Microcontrollers are increasingly present in embedded deployments and dependable systems, for which malfunctions due to hardware ageing can have severe impact. The lack of deployable techniques for ageing monitoring on these devices has spread the application of guard bands to prevent timing errors due to degradation. Applying this static technique can limit performance and lead to sudden failures as devices age. In this paper, we follow a software-based self-testing approach to design monitoring of hardware degradation for microcontrollers.
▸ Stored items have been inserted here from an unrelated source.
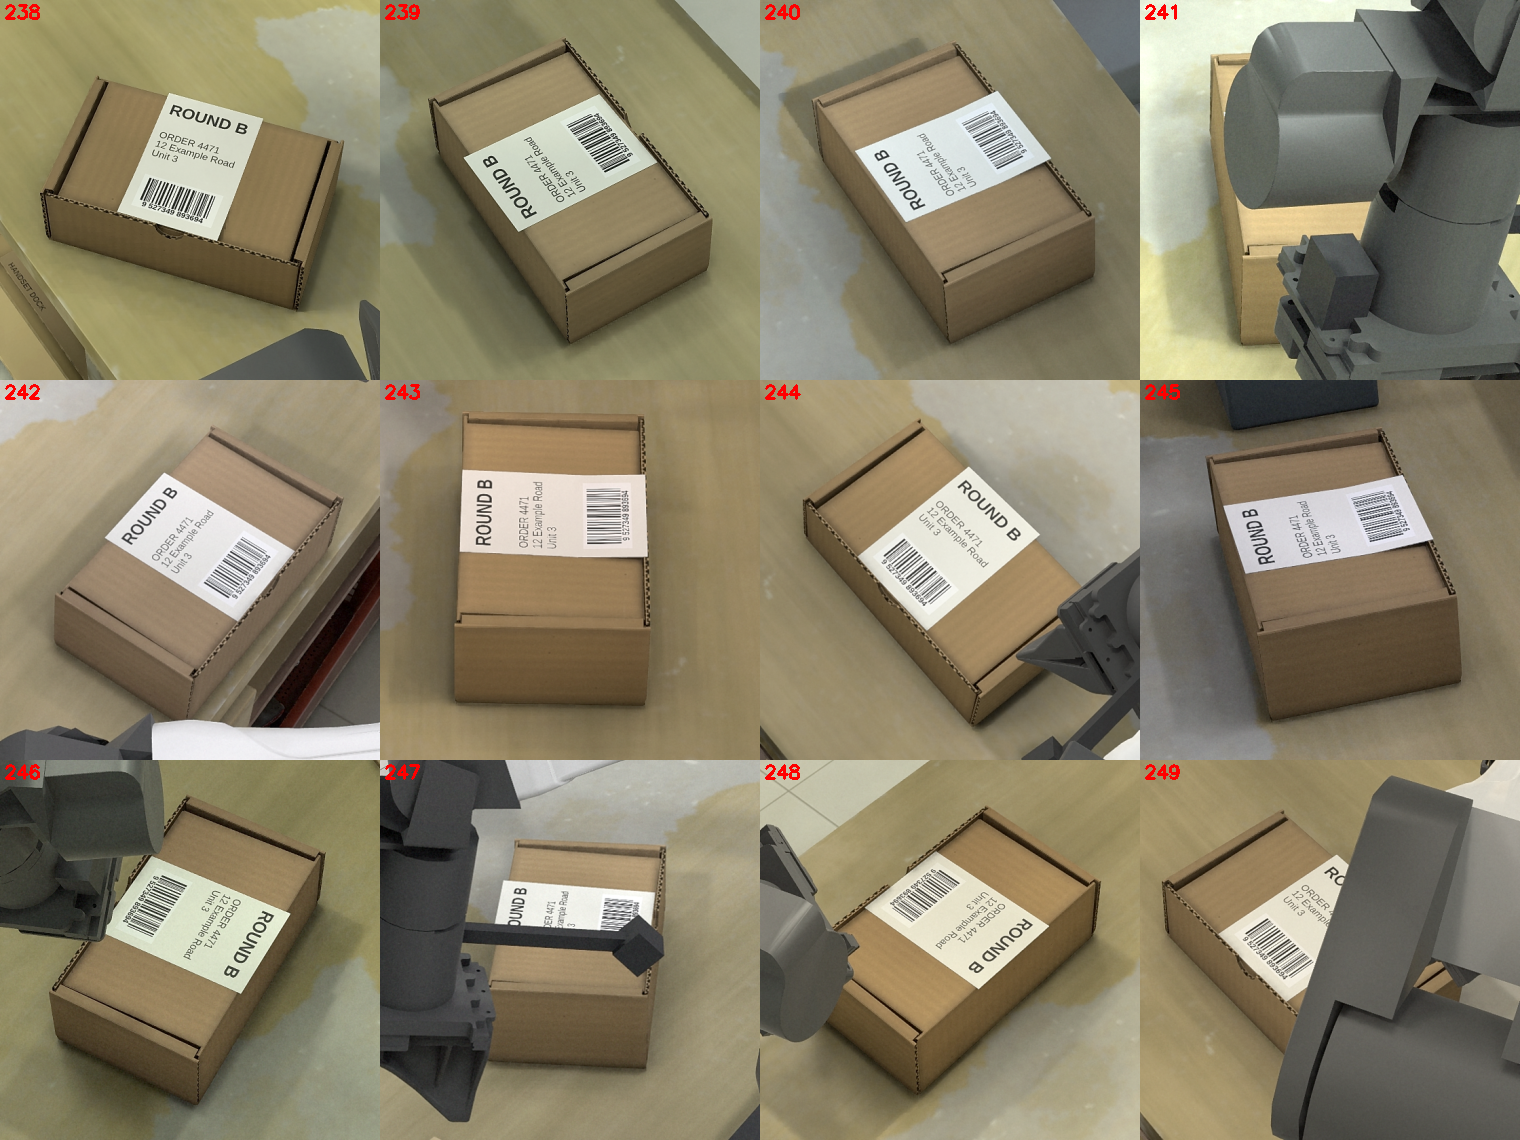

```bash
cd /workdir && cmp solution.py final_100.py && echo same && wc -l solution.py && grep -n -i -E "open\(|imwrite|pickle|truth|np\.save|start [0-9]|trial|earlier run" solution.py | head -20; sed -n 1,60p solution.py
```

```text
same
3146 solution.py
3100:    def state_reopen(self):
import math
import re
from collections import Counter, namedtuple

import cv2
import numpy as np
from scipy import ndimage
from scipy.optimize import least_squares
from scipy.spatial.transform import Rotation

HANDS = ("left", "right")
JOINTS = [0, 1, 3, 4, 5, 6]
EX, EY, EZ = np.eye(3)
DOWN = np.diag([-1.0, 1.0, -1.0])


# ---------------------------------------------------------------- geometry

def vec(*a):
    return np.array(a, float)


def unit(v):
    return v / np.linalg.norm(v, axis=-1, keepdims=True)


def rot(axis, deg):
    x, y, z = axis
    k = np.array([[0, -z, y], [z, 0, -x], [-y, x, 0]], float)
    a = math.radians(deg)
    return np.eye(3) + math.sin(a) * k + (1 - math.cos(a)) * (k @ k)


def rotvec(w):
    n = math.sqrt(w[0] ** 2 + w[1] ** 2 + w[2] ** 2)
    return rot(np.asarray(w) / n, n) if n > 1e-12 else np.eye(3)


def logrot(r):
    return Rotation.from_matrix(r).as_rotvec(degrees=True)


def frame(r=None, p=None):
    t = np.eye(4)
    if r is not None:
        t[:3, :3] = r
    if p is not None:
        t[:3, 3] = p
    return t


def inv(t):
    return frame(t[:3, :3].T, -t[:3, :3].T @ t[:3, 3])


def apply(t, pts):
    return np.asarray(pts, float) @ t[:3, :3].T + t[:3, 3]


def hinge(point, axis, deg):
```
Deployable in the field, our technique leverages timing windows of variable lengths to determine the maximum operational frequency of the devices. We empirically validate the method on real hardware and find that it consistently detects temperature-induced degradations in maximum operating frequency of up to 13.79 % across devices for 60 °C temperature increase.

翻译：微控制器在嵌入式部署和可信系统中日益普及，其硬件老化导致的故障可能产生严重影响。由于缺乏可部署的老化监测技术，当前广泛采用防护带来防止因性能退化引起的时序错误。这种静态技术的应用会限制设备性能，并随着器件老化导致突发故障。本文采用基于软件的自主测试方法，设计针对微控制器硬件退化的监测方案。该技术可在实际场景中部署，通过可变长度的时序窗口确定器件最大工作频率。我们在真实硬件上进行了实证验证，结果表明该方法能稳定检测温度引起的最大工作频率退化——当温度升高60°C时，各器件最大工作频率退化幅度可达13.79%。